Why is Bella wound up about you being on OKC? Not that it matters.

Good luck with the profile. I've found OKC to be mostly meh with bursts of worthwhileness.
 
The OKC thing has nothing to do with Bella. She's just a game player into high drama. I doubt she's even on OKC.

I have some pretty good prospects, but that doesn't mean much. Definitely no guarantees lol. I did have good luck in Seattle last time I tried it.
 
The Bella Debacle sounds like it was really painful for you. I'm sorry you had to go through that.

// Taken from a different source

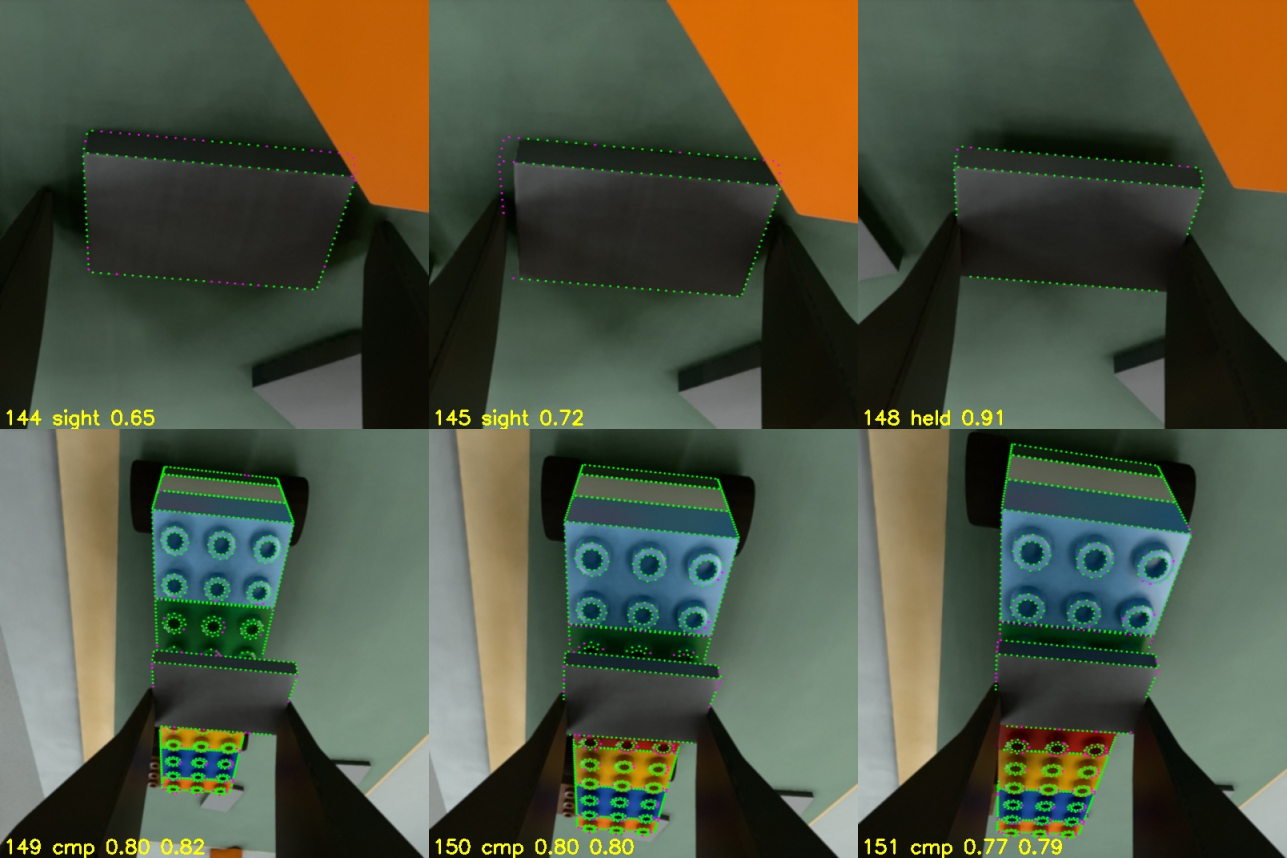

Probably you would not have been compatible with someone who's so into Jesus anyway...I have also noticed that some people who turn very strongly to born-again type faiths are trying to fill a void which, in other more mentally stable people, would be filled with a sense of self.

Best of luck with OKC!
 
It's been awhile...

I've been home since Easter. I didn't find anyone on OKC to contact, which ended up being a good thing. I did have a tentative play date with someone I met elsewhere, but I ended up having to cancel.

About a week after I got home I had a heart attack. I went to the er and they didn't want me to leave. Actually, they said if I left I would probably die. Yikes.

I ended up having a quadruple bypass. I spent almost two weeks in the hospital. I've been out a little over a week. I'm staying at my Mom's because I'm not supposed to drive for six weeks. Of course I'm slowly going insane. I feel good but I can't really do much of anything yet. I am totally not used to not being in control of my life.

On a positive note, I am down to smoking four cigarettes a day. I used to smoke two and a half packs a day.

Ironically, I removed most of the non-smokers from my OKC. Not sure if I can get them back.
 
Oh no! I'm so glad you're okay.
 
I'm glad you're still with us, Vince.